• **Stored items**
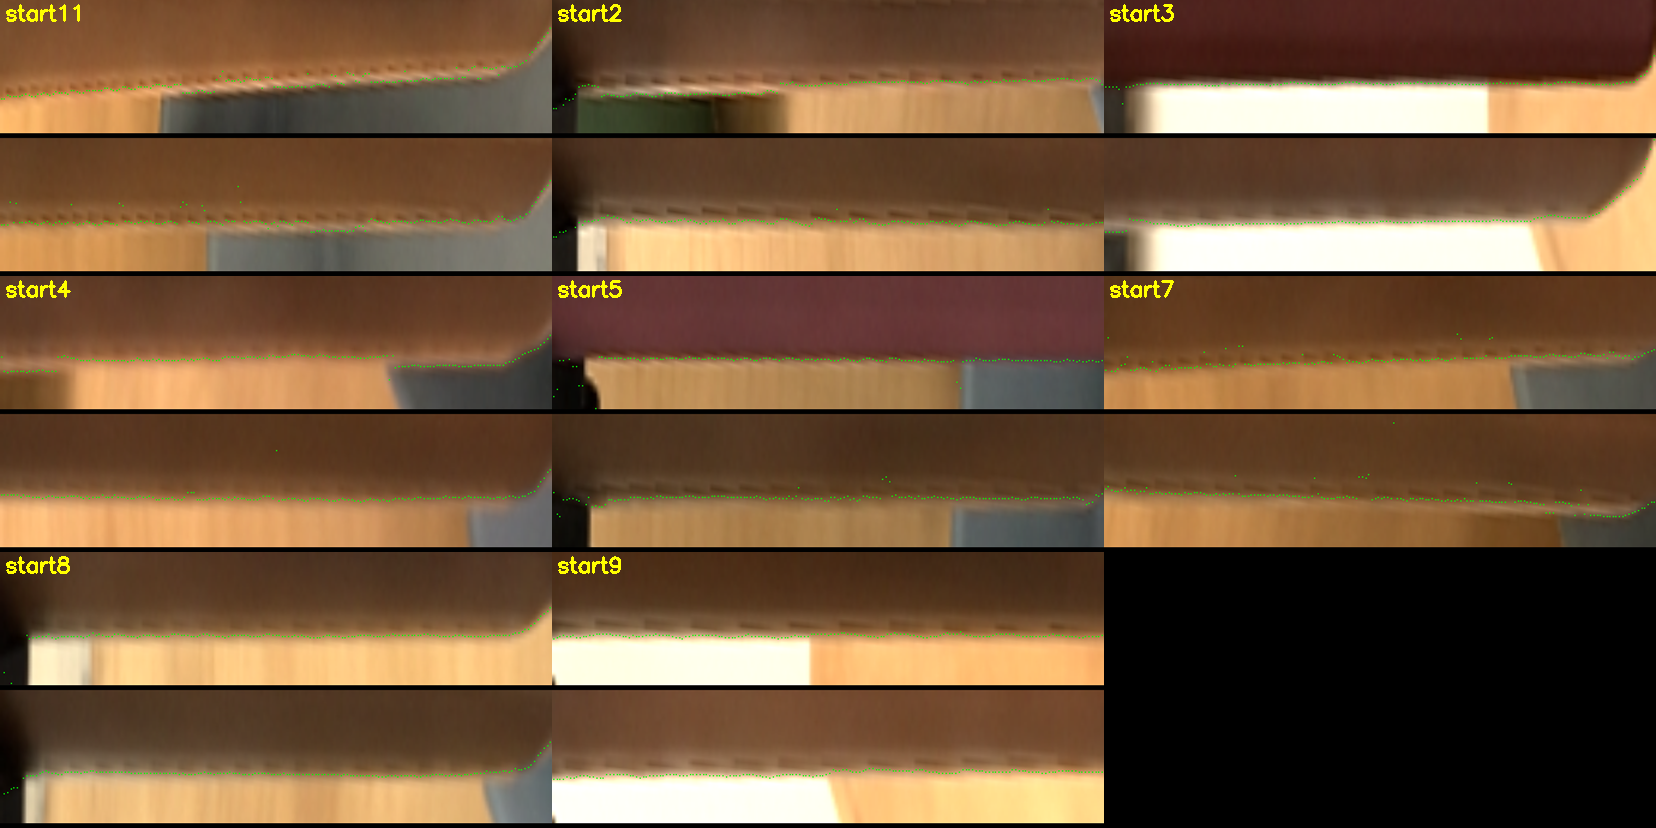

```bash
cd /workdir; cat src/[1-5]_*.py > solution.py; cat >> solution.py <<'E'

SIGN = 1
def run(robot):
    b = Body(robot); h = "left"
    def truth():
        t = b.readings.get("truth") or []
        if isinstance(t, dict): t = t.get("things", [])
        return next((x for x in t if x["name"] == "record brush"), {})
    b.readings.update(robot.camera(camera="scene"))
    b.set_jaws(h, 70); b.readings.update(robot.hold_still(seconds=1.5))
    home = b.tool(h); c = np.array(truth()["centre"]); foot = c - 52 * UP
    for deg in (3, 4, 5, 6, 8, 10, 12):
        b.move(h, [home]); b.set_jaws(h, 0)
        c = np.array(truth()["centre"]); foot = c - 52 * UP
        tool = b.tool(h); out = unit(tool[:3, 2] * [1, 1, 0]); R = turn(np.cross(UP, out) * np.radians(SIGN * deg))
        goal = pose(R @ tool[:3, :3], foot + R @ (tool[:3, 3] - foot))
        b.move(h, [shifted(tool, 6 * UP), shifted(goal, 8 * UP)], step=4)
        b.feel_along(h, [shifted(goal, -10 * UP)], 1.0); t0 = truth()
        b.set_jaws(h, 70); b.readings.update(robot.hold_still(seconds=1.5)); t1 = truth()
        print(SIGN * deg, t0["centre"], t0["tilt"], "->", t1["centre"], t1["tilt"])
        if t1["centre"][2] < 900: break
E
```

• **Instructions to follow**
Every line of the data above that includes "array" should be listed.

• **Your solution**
    home = b.tool(h); c = np.array(truth()["centre"]); foot = c - 52 * UP
        c = np.array(truth()["centre"]); foot = c - 52 * UP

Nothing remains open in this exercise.